Extensive cabling: A bus topology is quite simpler, but still it requires a lot of cabling.
Difficult troubleshooting: It requires specialized test equipment to determine the cable faults. If any fault occurs in the cable, then it would disrupt the communication for all the nodes.
Single point of failure
Signal interference: If two nodes send the messages simultaneously, then the signals of both the nodes collide with each other.
Ring topology is like a bus topology, but with connected ends.
The node that receives the message from the previous computer will retransmit to the next node.
The data flows in one direction, i.e., it is unidirectional.
The data flows in a single loop continuously known as an endless loop.
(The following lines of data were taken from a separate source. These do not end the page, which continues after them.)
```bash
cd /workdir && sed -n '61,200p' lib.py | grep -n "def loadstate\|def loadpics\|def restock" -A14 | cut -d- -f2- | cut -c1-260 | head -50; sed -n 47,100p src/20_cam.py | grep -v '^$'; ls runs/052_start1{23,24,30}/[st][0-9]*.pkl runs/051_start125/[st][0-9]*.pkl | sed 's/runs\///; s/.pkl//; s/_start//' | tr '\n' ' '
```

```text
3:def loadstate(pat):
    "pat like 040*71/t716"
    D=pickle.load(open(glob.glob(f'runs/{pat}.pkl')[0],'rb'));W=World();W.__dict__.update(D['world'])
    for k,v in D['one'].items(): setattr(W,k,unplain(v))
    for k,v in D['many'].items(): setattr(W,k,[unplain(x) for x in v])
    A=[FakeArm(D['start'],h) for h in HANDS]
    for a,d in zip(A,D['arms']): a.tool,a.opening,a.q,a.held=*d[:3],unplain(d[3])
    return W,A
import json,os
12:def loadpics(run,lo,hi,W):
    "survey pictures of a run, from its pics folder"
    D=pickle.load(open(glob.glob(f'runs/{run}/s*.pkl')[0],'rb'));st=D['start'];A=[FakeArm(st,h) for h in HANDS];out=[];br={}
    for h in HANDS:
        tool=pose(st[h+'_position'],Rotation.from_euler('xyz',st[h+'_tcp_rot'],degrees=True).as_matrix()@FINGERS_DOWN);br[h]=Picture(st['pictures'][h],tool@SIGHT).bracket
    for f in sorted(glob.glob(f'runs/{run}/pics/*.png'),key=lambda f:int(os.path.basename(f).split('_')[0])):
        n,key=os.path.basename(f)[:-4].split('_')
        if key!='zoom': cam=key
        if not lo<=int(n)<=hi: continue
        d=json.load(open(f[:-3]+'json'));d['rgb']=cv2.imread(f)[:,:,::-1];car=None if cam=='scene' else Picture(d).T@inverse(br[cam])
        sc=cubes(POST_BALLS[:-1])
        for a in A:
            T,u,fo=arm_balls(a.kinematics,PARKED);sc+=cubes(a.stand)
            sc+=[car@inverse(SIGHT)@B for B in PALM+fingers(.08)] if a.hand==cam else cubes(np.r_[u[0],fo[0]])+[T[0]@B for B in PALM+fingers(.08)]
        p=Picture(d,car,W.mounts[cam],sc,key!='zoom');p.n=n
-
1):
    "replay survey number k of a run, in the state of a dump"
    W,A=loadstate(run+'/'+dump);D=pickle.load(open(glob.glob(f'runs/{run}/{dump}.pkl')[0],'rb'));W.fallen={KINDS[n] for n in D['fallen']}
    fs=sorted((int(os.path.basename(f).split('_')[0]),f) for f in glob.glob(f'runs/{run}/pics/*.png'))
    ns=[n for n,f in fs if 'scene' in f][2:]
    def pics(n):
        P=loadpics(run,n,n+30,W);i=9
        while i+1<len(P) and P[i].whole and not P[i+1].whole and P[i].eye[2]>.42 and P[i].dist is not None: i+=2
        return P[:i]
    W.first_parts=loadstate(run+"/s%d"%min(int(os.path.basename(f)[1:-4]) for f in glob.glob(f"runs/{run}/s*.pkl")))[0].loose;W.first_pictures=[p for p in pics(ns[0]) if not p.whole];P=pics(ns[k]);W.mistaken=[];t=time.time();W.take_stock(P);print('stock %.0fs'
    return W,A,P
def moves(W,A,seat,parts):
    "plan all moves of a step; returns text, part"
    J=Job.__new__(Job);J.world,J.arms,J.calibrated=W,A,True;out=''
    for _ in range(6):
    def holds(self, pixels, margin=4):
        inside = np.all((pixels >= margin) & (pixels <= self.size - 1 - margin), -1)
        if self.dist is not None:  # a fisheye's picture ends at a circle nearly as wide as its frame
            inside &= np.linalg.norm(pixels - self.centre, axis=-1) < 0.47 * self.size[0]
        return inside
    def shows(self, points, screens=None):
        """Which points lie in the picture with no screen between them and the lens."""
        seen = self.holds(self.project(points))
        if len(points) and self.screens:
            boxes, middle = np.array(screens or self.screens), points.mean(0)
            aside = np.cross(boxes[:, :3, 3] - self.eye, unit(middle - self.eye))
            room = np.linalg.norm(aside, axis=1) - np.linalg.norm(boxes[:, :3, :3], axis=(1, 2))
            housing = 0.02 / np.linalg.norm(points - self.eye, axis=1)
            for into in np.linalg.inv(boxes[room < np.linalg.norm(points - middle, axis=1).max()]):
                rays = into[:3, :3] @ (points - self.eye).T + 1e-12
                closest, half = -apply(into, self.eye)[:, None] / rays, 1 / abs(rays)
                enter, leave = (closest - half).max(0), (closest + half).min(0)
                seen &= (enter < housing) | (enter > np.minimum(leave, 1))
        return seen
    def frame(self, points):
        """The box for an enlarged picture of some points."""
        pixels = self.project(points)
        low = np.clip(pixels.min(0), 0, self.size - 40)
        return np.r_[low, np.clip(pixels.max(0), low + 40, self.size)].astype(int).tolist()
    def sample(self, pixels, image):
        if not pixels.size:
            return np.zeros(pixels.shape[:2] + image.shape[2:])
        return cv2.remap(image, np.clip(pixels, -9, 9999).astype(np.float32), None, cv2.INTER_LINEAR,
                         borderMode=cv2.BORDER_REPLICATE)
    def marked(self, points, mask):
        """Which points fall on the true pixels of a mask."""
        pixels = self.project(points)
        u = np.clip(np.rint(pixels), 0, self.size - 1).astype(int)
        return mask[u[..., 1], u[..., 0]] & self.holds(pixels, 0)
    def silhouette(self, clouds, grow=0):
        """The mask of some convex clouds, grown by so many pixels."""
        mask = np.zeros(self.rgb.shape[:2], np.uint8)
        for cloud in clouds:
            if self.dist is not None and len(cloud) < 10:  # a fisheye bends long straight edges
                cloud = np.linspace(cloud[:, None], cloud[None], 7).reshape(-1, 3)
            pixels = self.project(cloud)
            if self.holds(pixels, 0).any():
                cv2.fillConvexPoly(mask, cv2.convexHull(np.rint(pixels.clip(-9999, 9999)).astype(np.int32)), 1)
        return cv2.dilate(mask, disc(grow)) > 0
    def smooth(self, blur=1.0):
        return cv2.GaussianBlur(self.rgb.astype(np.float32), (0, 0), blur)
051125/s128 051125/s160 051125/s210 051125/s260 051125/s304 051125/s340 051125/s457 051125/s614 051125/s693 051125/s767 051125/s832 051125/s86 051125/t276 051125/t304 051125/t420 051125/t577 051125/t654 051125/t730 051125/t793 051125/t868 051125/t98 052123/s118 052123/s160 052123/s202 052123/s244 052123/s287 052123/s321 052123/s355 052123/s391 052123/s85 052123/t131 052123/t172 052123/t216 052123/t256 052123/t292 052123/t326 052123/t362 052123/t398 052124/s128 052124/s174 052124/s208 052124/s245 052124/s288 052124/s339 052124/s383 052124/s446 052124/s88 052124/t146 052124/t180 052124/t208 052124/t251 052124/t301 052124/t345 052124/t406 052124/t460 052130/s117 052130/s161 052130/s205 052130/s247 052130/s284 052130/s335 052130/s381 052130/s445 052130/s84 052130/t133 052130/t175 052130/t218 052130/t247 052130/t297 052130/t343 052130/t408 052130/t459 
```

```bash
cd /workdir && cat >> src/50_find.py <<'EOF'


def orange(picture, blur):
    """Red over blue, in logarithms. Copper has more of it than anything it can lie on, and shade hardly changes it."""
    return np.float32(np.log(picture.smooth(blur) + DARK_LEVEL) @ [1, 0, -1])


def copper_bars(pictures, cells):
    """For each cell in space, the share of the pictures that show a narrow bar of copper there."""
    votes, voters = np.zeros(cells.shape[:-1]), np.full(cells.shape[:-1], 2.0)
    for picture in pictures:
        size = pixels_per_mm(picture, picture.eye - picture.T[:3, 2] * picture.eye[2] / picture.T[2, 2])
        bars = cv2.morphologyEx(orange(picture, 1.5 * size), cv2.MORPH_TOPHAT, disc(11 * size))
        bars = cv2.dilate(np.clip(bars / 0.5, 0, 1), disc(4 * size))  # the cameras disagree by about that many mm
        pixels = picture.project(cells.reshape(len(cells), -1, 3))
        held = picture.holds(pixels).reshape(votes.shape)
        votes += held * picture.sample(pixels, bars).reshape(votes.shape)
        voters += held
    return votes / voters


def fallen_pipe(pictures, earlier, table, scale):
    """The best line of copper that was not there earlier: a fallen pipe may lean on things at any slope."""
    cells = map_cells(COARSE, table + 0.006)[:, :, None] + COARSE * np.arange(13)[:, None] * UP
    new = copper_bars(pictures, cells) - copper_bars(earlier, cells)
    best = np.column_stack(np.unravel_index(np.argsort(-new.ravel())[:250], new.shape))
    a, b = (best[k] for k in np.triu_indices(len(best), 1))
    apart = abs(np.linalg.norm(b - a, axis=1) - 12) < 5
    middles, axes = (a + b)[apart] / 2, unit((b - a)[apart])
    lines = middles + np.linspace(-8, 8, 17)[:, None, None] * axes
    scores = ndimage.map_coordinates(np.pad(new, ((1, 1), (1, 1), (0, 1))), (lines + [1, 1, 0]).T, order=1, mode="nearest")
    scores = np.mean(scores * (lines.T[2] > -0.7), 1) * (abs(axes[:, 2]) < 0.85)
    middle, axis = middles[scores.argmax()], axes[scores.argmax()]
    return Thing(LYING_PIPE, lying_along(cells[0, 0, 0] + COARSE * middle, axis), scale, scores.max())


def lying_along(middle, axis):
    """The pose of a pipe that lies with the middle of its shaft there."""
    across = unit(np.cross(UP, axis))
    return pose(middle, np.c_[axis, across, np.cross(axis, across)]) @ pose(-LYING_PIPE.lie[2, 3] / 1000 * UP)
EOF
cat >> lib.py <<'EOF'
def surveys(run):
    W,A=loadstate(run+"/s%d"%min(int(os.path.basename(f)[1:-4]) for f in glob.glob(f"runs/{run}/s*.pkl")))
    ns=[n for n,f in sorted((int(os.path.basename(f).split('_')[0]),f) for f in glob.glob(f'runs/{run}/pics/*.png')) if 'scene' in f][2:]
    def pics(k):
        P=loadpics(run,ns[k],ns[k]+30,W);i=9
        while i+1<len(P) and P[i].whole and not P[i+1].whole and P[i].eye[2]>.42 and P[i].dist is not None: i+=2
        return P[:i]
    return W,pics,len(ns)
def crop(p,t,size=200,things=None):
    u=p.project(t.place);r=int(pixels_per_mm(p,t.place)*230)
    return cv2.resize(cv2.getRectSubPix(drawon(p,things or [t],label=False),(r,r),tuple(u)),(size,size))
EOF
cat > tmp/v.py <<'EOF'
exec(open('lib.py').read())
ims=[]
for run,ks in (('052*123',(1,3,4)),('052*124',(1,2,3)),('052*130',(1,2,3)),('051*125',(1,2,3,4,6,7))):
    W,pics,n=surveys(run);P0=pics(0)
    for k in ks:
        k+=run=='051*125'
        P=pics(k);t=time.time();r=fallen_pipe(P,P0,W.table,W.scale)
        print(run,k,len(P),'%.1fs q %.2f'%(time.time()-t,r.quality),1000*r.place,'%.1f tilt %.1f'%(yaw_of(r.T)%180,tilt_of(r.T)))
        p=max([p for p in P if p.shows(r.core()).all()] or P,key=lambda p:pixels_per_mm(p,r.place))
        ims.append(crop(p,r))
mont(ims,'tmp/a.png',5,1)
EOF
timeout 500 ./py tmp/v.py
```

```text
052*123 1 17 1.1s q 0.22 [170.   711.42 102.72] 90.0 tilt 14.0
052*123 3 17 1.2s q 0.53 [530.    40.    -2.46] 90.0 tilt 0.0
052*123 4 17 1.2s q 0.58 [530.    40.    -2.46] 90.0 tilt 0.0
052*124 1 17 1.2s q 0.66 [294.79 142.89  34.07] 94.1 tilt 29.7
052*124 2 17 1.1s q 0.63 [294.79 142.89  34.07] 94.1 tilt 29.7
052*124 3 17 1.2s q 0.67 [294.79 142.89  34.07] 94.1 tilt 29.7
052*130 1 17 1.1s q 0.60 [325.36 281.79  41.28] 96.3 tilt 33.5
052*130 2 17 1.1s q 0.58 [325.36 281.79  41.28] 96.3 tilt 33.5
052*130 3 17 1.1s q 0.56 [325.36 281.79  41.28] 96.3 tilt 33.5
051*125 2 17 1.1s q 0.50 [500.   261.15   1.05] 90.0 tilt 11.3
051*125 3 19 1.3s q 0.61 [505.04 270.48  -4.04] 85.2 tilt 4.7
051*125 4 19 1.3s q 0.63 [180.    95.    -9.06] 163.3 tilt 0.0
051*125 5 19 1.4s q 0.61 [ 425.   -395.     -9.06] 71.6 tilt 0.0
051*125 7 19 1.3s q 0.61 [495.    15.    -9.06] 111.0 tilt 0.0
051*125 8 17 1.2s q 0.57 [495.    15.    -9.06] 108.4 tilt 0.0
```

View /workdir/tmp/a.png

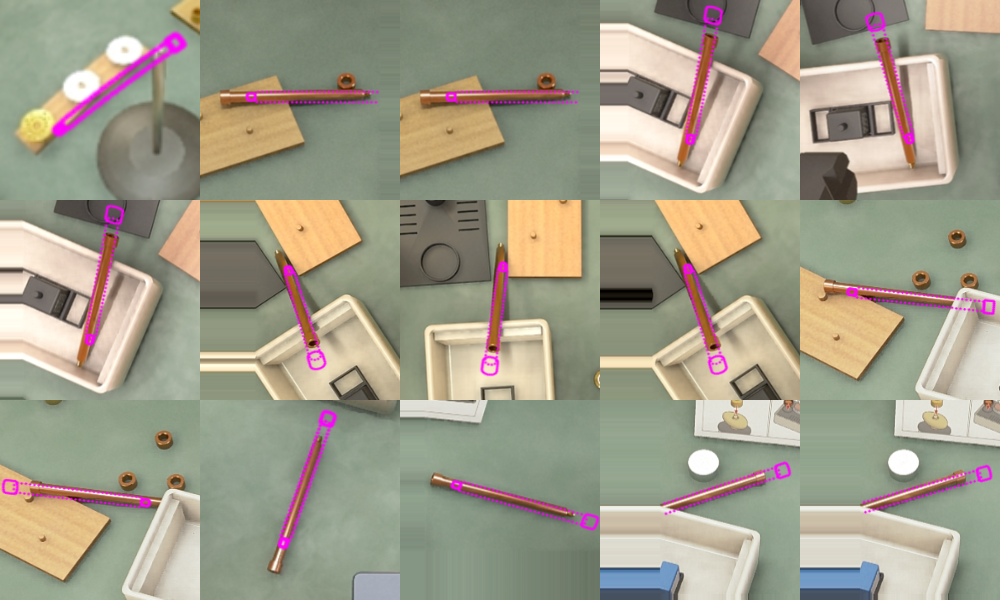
It has no terminated ends, i.e., each node is connected to other node and having no termination point.
The data in a ring topology flow in a clockwise direction.
The most common access method of the ring topology is token passing.
Token passing: It is a network access method in which token is passed from one node to another node.
Token: It is a frame that circulates around the network.
A token moves around the network, and it is passed from computer to computer until it reaches the destination.
The sender modifies the token by putting the address along with the data.
The data is passed from one device to another device until the destination address matches. Once the token received by the destination device, then it sends the acknowledgment to the sender.
In a ring topology, a token is used as a carrier.
Network Management: Faulty devices can be removed from the network without bringing the network down.
Product availability: Many hardware and software tools for network operation and monitoring are available.
Cost: Twisted pair cabling is inexpensive and easily available. Therefore, the installation cost is very low.
Reliable: It is a more reliable network because the communication system is not dependent on the single host computer.
Difficult troubleshooting: It requires specialized test equipment to determine the cable faults. If any fault occurs in the cable, then it would disrupt the communication for all the nodes.
Failure: The breakdown in one station leads to the failure of the overall network.
Delay: Communication delay is directly proportional to the number of nodes. Adding new devices increases the communication delay.